Allentown's former glory days main shopping street was transformed from a declined mercantile district into a new urban office park. The back story as it was unfolding, which isn't so pretty, was limited to this blog. The former merchants were given the heave-ho with threats of eminent domain. Almost all the parcels and new buildings ended up being owned by one man, who happens to be the childhood friend of Pat Browne. Almost all the new businesses which located into this new urban office park were poached by this chosen developer, at the expense of the surrounding suburban office parks. All the previous state taxes going to Harrisburg now went to this developer's debt service. A billion dollar empire of new, privately owned office and apartments, all owned by one man, being paid for by state taxes. New building by new building was promoted by the newspaper, article after article. Browne had cleverly included the newspaper building in the NIZ zone, and even that was gobbled up by the developer. New governor Shapiro reading those newspaper promotions noticed Browne's talent, and appointed him to be his revenue director. 

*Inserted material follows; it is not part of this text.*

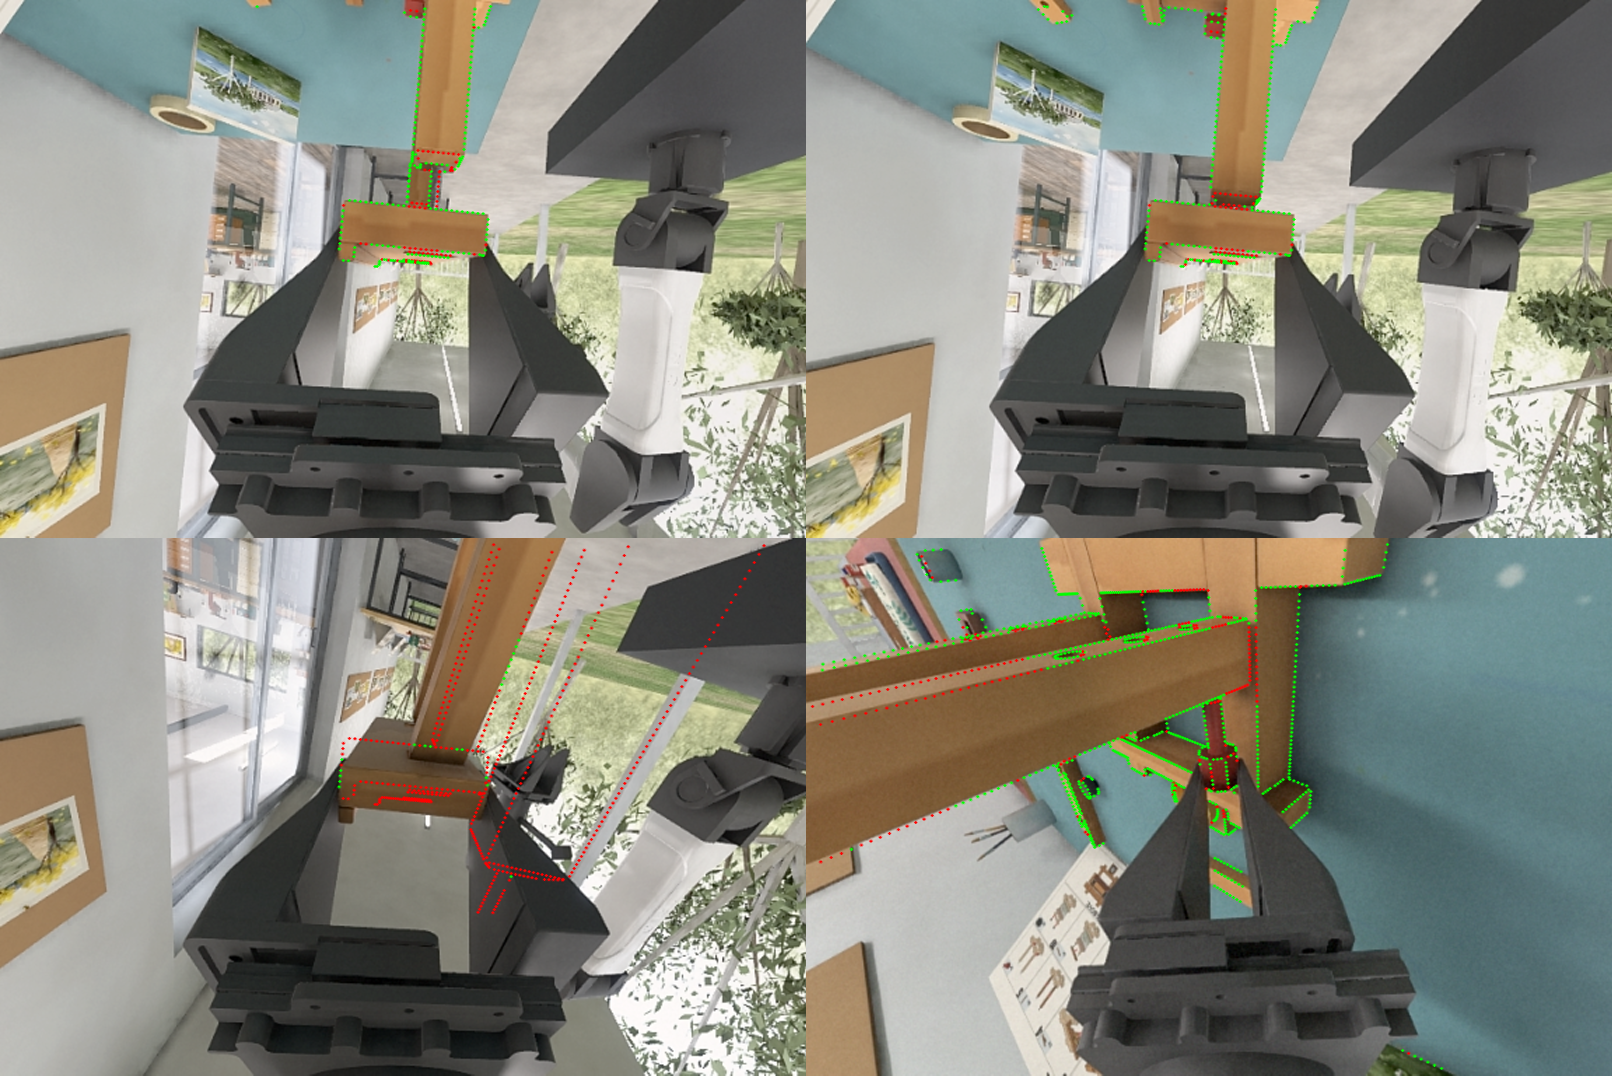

Because almost all the NIZ tax revenue information actually pertains to only one man, Browne on the way out the senate door, amended that information to be confidential. Browne certainly succeeded in creating a strong lockbox for his scheme. Shapiro's office issued this statement after Jarrett Coleman issued the subpoena...the Department of Revenue must continue to follow the law and has respectfully declined to provide this confidential information,”  

It is my hope that Shapiro is naive, not complicit. Time will tell.

ADDENDUM: Time ended up telling pretty quickly. I've been informed that the developer made a very large contribution to candidate Shapiro when he was running. It appears that the naive one was me, when I wrote the above post. Perhaps I'm also being naive about Shapiro disqualifying himself from national office because of such questionable contributions, maybe in today's reality he's learning the big boy ropes.

Jul 11, 2024

Jarrett Coleman Wins Subpoena For Taxpayers

Under Coleman's leadership, and against prepared opposition,  a senate committee yesterday voted to issue a subpoena to Pat Browne requesting information pertaining to Allentown's NIZ.  The NIZ has diverted over $half a $billion in state tax revenue for the private real estate empire of a couple local developers

.“The department’s arguments about taxpayer confidentiality are a smokescreen, because no data about individual taxpayers has been requested and confidentiality will be maintained” Coleman said. “The secretary is going to extraordinary lengths to hide this information from legislators and the people we represent. When this much effort is put into preventing people from seeing what’s going on, it casts a cloud of suspicion over the program and the people responsible for properly using the half-billion dollars in tax money. Ultimately, the information included in the subpoena is necessary to determine whether the program is a success or an expensive boondoggle.”
Before the committee voted to issue the subpoena,  state senator Christine Tartaglione spoke forcefully against it.  While she claimed that the full body rejected such an effort previously, it was actually not passed because of a tie vote. Also lobbying against it was senator Jay Costa, who complained about violating the tax confidentiality of the NIZ beneficiaries. Coleman assured his colleagues that the information would be keep confidential by the appointed auditors. Tartaglione noted that she has been in the senate for thirty years. I assume that both she and Costa know Browne quite well, and that he appreciated their effort to restrain Coleman's attempt to gain proper disclosure about a questionable legislation cloaked in secrecy.

Although the subpoena asks the information within a certain time period, there may well be quite a struggle between asking and receiving the information. Taxpayers should be grateful to Coleman for his tenacity in regard to this matter.